I saw most of those women again this week as we gathered for a meeting of our pretigious book club (so prestigious members are encouraged to attend even if we haven’t read the book), where we were to discuss the aforementioned Hunchback of Notre Dame.   I pretty much went for dessert, and to commisserate.  I imagined us saying things like:  “Hugo certainly couldn’t have been happy,” and “Aren’t we lucky none of us see the world from such a dark perspective?” and “Does he find no redeeming quality in mankind, not believe in the dynamic character?”  

 

Only it didn’t work so much that way because they.  Liked it!  They raved about it!  There was praise for Hugo’s characterization:  the gentility and kindness of the disfigured Quasimodo, his faithful, unrequited love for Esmeralda.   It was clear they had read with different eyes than mine.  It wasn’t long, though, before I stopped wrinkling my nose with disdain, and listened.  Here’s why: 

Two funny women sitting near me joked that they had never done anything like chasing after some charming, good-looking boy who could care less for them- me either, of course.   Had I been so busy being annoyed by the damssel’s stupidity, I had missed the mote in my own eye?

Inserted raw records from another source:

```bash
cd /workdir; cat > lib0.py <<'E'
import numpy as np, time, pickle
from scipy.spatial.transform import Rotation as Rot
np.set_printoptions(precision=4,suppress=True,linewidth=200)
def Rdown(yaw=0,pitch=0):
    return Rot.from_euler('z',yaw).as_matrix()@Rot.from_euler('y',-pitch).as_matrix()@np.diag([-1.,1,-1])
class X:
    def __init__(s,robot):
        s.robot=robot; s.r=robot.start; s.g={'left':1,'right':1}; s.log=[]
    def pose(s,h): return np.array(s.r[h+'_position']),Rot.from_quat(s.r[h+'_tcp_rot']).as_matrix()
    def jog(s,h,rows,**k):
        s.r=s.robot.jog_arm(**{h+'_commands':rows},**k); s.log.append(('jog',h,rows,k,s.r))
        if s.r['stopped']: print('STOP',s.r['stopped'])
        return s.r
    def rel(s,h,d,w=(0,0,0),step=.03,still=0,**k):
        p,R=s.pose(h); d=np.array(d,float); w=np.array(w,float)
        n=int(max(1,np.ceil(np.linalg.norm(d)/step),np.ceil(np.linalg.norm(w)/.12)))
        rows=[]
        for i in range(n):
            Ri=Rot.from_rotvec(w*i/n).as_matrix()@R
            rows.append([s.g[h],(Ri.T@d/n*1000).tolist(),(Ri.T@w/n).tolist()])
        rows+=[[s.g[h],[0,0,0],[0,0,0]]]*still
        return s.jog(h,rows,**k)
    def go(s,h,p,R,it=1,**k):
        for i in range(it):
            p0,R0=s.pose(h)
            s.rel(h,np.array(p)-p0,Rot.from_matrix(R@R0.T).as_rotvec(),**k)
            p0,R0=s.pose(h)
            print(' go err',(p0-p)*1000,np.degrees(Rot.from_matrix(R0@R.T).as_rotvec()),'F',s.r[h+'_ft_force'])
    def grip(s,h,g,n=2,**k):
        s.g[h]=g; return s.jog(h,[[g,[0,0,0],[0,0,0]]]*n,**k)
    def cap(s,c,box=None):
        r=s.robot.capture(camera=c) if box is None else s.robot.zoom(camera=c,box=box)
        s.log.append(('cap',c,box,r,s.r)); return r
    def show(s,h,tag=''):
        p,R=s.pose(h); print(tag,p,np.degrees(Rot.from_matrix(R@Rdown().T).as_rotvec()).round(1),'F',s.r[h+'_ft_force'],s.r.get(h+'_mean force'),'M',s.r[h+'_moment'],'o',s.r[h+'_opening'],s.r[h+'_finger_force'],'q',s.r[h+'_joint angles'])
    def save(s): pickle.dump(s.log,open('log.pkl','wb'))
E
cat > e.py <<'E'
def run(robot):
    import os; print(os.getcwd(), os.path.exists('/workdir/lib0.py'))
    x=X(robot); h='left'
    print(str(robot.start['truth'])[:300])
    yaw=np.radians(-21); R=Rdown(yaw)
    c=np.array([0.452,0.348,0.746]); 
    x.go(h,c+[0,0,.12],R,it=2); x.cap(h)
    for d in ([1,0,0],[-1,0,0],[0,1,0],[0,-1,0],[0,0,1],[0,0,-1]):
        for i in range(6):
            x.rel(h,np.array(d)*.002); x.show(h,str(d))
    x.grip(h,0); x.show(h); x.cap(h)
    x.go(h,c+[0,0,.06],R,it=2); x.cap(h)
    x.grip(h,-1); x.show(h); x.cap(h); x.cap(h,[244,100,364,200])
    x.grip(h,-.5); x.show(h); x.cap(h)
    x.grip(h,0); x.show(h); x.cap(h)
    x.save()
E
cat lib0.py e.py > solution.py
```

We considered Frolo’s plight, how this archdeaconcharged with the spiritual welfare of so many had come to be in such a state of tortured lust.  Aren’t we all capable of succumbing to some vice or another?  What might be our own “Esmereldas?”  What about those touching pages detailing such affection for Quasimodo’s beloved cathedral, his sanctuary?    

 

Later, we considered Hugo’s discussion of architecture lost to press, and the similarity of his arguments to those who say that print is dying as internet invades, that language falters as we communicate through instant media like text messaging and facebook chat.

 

I listened as these women made me think in such a chill way that that I never felt less-than, except maybe just a little on the way home.

Because they were brilliant.

Perhaps I was rash.

Perhaps a dynamic character can be found from reading Hunchback.  Perhaps that night, it was me.